00:36:45.080 I mean, this is perfectly obvious when you watch the law professor's testimony yesterday, where you had Jonathan Turley, who's basically he's not a Republican.
00:36:52.200 He doesn't like Trump.
00:36:53.160 And he's saying what is obviously true, which is you guys do not have the statutory requirements for bribery, for obstruction of justice.
00:37:00.100 Like there's no crime here.
00:37:01.320 Right.
00:37:01.520 And it's very obvious there's no actual crime here.
00:37:03.960 It's obvious that, like, Democrats over each year.
00:37:06.440 Democrats had a strategy that actually could have played for them.
00:37:08.640 They could have just done this whole thing, and then they could have brought forward a censure motion.
00:37:11.560 And it would have been very difficult for Republicans, because on the one hand, you don't want to look like you're tutting Trump's bad behavior.
00:37:16.780 On the other hand, if you cross Trump, he's going to tweet about you, and he's going to be mean to you.
00:37:20.480 And so that would have been a smart strategy.
00:37:21.960 They would have gotten some bipartisan support.
00:37:24.740 That's right.
00:37:25.120 They would have gotten five or ten Republicans to peel off and vote in favor of censure.
00:37:28.380 And then in the Senate, you would have gotten Romney to vote for censure, and Susan Collins to vote for censure, and a few others to vote for censure.
00:37:33.420 That's right.
00:37:34.200 But by going for impeachment, because the overreach is so dramatic, everybody now has an excuse to go, this is not impeachable.

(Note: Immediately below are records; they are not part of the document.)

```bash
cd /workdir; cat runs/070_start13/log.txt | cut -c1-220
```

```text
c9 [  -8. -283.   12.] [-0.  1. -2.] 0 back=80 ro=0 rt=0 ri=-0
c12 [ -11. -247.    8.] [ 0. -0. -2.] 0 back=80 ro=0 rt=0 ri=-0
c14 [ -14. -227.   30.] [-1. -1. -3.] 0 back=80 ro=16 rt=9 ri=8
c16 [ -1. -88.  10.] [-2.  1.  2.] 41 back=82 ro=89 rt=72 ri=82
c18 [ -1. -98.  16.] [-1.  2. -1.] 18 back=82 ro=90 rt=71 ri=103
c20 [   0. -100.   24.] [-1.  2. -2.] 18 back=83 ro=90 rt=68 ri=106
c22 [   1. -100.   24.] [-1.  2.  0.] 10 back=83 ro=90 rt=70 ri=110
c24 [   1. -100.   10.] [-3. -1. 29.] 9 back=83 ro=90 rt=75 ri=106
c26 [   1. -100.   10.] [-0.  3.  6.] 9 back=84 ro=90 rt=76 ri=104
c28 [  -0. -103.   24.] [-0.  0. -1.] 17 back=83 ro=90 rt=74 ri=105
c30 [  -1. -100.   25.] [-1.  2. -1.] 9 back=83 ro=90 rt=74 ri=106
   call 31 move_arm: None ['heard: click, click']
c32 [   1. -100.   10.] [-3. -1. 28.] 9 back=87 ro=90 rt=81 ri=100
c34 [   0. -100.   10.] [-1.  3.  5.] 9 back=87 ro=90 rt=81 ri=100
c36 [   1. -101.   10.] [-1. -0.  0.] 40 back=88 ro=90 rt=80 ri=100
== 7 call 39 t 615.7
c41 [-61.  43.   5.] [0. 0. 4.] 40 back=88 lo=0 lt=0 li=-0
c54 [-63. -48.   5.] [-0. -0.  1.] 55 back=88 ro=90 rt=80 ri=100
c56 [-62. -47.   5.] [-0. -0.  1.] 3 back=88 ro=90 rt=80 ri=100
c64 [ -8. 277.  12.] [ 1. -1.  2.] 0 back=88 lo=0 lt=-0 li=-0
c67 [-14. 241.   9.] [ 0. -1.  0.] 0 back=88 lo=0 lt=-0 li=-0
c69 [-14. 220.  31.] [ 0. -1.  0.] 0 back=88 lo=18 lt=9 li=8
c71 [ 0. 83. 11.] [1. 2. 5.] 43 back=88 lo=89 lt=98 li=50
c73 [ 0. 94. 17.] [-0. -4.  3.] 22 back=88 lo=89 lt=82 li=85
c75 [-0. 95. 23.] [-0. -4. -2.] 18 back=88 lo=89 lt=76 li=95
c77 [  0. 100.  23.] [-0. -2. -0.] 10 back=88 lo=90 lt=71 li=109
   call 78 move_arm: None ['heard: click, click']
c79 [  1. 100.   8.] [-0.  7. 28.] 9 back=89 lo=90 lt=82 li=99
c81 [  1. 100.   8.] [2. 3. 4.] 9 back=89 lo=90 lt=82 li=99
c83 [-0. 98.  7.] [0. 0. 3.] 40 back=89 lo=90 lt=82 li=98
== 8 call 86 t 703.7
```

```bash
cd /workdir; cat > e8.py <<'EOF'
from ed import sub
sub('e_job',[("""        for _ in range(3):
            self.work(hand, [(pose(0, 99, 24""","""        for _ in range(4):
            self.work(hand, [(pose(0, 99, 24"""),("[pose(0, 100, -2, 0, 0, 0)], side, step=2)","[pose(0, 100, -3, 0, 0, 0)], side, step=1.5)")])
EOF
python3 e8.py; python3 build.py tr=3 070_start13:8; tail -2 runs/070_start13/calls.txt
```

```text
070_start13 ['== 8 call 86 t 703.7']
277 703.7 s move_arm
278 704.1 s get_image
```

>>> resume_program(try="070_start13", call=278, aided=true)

00:37:40.460 Well, this is not even close to impeachable.
00:37:41.960 And watching them trot out a person who was too liberal for Barack Obama's Supreme Court pick to make jokes about Barron Trump in order to go after.
00:37:50.860 This guy, Noah Feldman, was that his name?
00:37:52.960 Yeah, from Harvard, yeah.
00:37:53.540 He wrote a piece praising Sharia law in the New York Times.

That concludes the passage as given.